Guenon

roman de Pierre-Antoine BROSSAUD

J'ai cru que la journée allait jamais se terminer. J'ai cru que j'allais jamais tenir, que j'allais finir par partir et rentrer. Quand je me suis retrouvée dans la rue, j'ai recommencé à respirer un peu mieux mais je savais que tout ça allait recommencer dès le lendemain matin et je me demandais comment j'allais faire.

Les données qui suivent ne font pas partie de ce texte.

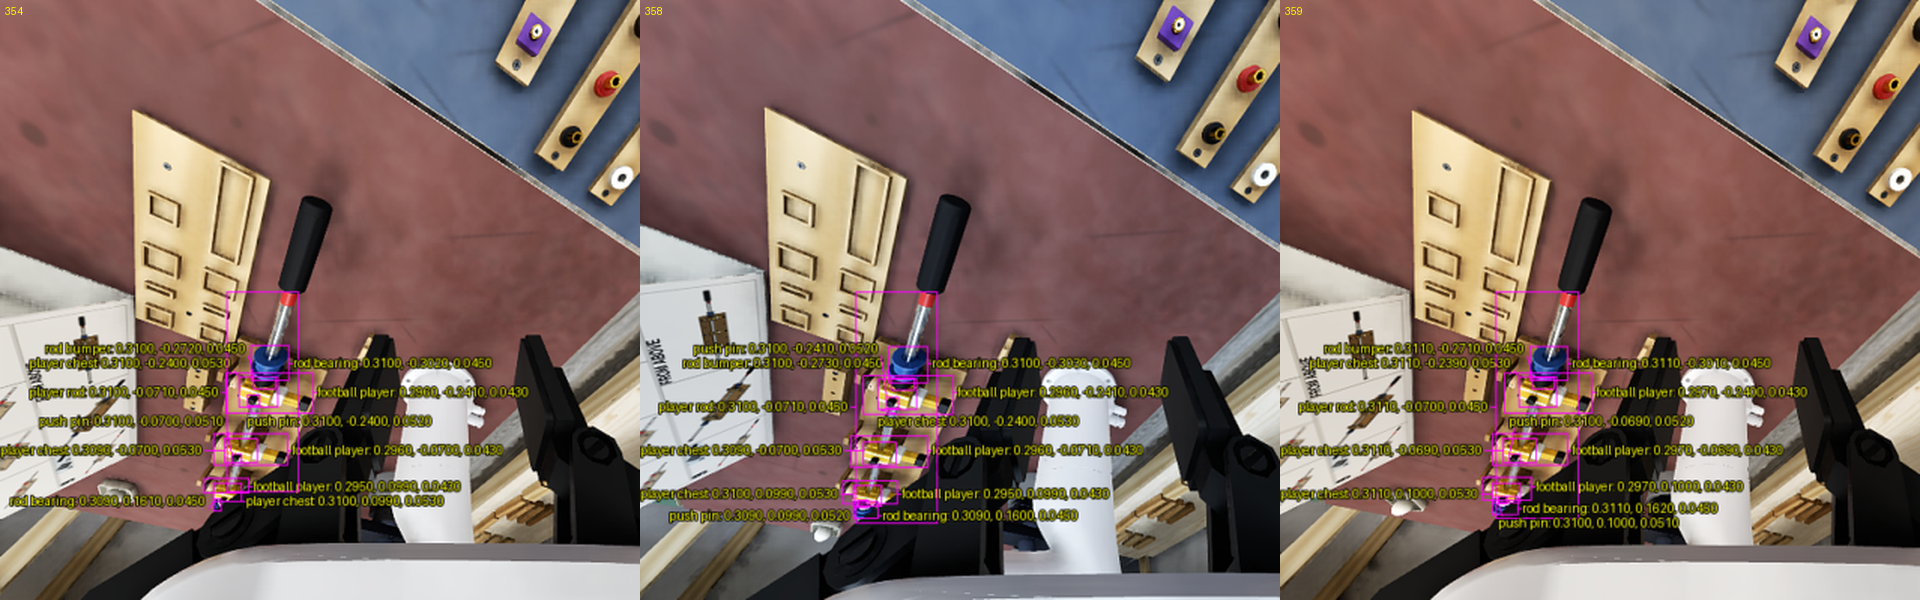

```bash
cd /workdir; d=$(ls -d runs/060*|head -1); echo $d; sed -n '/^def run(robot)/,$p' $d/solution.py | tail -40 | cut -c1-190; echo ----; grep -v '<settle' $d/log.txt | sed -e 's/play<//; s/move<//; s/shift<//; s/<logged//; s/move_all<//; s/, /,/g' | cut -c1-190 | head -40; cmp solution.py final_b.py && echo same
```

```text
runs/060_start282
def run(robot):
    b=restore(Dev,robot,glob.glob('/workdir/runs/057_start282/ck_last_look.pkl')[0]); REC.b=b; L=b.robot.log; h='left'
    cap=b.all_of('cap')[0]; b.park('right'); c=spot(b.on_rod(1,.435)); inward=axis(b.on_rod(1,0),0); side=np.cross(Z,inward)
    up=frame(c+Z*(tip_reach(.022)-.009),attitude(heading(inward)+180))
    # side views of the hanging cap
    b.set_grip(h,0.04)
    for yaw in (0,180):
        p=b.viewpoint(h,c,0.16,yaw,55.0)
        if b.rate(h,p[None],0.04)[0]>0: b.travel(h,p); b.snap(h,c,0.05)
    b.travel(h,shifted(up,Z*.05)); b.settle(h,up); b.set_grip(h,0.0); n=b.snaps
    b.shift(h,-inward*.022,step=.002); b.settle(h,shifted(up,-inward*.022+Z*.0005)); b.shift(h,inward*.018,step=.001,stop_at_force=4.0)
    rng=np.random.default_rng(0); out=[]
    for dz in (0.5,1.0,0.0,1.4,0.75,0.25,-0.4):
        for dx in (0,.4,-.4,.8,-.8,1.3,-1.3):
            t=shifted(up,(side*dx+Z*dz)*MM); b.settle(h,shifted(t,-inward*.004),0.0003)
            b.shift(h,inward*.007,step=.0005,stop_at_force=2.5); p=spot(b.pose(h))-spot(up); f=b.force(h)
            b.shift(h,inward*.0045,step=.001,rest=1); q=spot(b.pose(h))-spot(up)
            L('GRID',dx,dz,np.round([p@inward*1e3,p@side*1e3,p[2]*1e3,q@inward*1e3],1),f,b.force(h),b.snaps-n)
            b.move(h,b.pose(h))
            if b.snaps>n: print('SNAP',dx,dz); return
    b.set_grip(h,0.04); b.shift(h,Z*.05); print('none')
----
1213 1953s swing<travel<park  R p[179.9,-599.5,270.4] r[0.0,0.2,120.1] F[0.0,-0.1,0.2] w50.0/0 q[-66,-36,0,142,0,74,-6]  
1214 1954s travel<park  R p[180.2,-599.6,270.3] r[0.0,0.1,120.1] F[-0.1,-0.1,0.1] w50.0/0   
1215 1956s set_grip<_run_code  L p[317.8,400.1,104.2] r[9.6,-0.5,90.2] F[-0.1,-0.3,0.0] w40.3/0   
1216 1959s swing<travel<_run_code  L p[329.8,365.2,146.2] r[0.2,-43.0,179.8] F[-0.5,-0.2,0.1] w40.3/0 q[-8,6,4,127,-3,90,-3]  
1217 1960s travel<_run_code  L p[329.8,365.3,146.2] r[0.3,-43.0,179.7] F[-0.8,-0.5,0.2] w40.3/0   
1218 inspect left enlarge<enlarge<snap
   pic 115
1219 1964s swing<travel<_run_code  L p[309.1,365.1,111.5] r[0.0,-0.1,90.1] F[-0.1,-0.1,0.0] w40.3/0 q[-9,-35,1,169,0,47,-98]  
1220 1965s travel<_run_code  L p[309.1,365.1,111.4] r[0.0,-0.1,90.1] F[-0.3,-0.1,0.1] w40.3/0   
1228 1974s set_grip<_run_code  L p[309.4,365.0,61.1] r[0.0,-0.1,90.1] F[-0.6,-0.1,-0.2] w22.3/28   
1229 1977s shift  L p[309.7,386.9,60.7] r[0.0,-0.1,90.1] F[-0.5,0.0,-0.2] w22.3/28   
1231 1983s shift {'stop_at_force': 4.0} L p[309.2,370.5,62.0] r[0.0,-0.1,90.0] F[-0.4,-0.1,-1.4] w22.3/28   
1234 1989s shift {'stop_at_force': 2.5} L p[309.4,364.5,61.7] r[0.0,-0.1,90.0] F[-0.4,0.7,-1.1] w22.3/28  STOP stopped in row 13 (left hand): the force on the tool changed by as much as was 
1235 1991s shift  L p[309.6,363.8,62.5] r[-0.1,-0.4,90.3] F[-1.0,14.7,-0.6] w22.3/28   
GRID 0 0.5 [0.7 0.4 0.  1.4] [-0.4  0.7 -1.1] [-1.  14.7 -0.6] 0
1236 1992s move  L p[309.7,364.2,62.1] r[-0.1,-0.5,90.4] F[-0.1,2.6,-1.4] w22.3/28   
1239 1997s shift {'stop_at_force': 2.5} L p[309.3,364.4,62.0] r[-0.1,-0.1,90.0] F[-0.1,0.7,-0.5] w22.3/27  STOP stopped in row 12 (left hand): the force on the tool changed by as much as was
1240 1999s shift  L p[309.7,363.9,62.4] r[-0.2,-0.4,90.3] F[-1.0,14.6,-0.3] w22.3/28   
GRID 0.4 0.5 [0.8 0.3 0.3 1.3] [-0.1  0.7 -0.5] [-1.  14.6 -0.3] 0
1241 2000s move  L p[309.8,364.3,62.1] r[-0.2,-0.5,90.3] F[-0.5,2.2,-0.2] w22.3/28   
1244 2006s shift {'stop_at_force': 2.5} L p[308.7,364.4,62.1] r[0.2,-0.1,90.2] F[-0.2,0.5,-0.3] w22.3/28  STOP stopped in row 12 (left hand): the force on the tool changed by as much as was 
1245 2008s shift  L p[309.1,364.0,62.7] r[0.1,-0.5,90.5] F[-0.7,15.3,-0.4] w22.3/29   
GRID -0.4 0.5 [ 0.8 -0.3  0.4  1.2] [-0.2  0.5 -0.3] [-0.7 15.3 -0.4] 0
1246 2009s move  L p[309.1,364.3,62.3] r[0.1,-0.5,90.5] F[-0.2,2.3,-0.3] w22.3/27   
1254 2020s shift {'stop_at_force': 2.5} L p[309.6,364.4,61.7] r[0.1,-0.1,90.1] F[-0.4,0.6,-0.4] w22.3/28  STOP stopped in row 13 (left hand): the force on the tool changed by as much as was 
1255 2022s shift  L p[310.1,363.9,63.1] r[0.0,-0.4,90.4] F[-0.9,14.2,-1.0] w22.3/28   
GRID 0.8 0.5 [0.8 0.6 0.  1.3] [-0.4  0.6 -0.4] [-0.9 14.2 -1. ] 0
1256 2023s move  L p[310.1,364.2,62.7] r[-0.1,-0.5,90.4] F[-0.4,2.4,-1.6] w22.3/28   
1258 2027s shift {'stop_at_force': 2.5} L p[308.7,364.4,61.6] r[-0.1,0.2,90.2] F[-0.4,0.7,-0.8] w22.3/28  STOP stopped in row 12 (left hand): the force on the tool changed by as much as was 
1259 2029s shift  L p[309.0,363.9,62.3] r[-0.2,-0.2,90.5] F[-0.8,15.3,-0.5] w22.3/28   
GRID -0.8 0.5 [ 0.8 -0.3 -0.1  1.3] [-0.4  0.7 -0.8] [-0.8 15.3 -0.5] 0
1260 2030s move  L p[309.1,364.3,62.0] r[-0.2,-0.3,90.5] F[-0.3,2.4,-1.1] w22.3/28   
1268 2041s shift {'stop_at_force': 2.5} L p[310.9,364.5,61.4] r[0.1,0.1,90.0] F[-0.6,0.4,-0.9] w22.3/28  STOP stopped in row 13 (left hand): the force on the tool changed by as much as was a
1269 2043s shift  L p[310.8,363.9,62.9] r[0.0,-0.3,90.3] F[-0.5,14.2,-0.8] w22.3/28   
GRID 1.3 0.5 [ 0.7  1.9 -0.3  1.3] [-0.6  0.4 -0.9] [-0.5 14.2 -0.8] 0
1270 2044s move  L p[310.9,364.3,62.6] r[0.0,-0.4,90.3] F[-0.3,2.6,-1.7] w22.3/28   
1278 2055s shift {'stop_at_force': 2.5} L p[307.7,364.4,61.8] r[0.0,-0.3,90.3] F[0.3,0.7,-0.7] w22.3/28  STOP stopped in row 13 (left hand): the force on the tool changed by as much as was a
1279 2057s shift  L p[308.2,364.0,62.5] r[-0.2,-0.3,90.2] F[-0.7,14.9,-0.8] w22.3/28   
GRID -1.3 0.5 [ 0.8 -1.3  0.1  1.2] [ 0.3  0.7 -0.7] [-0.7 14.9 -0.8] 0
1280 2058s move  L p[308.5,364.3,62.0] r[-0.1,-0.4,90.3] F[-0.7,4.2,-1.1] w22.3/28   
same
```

Rouergue, 2019, 200 p. (doAdo) ISBN 978-2-8126-1774-4
Rouergue, 2019, 200 p. (doAdo) ISBN 978-2-8126-1774-4

 

Au collège, on la traite de guenon. Parce qu'elle est grosse, Manon, c'est une bonne élève de 3e effacée, qui ne trouve sa place nulle part. Alors elle nous raconte, d'une voix naïve et bouleversante, comment elle fait pour survivre dans la communauté des ados, son admiration pour sa cousine parfaite. Comment vivre dans un corps qu'on n'aime pas ?

 

Pourtant un événement se produit durant cette année de 3e : Manon rencontre Amaury, un ado déscolarisé, assumant sa propre marge. Pour la première fois, elle croit qu'un garçon pose sur elle un vrai regard.

 

(4e de couverture)

Mon avis :

Le harcèlement abordé entre pudeur et cruauté.

Ce que Manon subit chaque jour, on l'apprend par bribes, au fil des indices qu'elle glisse l'air de rien dans ses propos. La difficulté à traverser la cour de récré (en regardant ses pieds), de peur des invectives. Le fait qu'elle mange presque toujours seule à la cantine (il n'y a que Maela qui la tolère). Qu'elle s'évertue à ne pas avoir de trop bonnes notes ("Je voulais pas me faire traiter de sale intello"). Qu'elle n'ait pas l'habitude qu'on l'appelle par son prénom. Parce que pour tout le monde, elle est "Guenon", surnom méprisant donné par Jade la peste.

 

Oui Manon est une jeune fille douce et discrète, "très secrète" car personne ne soupçonne son calvaire quotidien. Un mal-être qui semble durer depuis un moment, depuis la primaire (elle est en 3e!..) puisqu'elle évoque "comment on m'embêtait, comment on se moquait de moi depuis le début, depuis tout le temps"... Quand est-ce que tout a basculé? Il y a pourtant eu des moments heureux, notamment avec sa cousine Jeanne à qui tout réussit ("je sais pas s'il y a quelque chose où elle n'est pas excellente"), sans que cela suscite la moindre jalousie de la part de Manon. Mais Jeanne est partie à New York.

 

Alors malgré les insultes de plus en plus virulentes ("Tu pues, Guenon! Va te laver, sale clodo!"), en classe comme sur les réseau sociaux, Manon se tait. Elle a peur d'en parler à sa mère ("elle m'aurait dit que je me faisais des idées, que j'exagérais"), honte aussi, et "les mots restaient coincés dans ma gorge".

Heureusement il y a Amaury. Il vient d'emménager, souffre de phobie scolaire, ne sait rien de ce qu'endure Manon au collège et porte sur elle un regard neuf. Avec lui l'adolescente se sent bien, pleine d'énergie, "prête à relever tous les défis", à faire un régime pour perdre du poids, à se faire belle à nouveau. Mais ses sentiments naissants ne seraient-ils pas en train de l'aveugler?

 

La fin est surprenante, presque choquante. Il est question de désillusion, de souffrance à son paroxysme, une souffrance qui amène à devenir ce que les gens voient en nous puisqu'il est impossible de changer ni même de se faire accepter. C'est abrupt et pourtant on garde l'espoir que l'ampleur de la situation déclenche une prise de conscience de la part des proches de la pauvre Manon... Sinon c'est tout simplement insoutenable.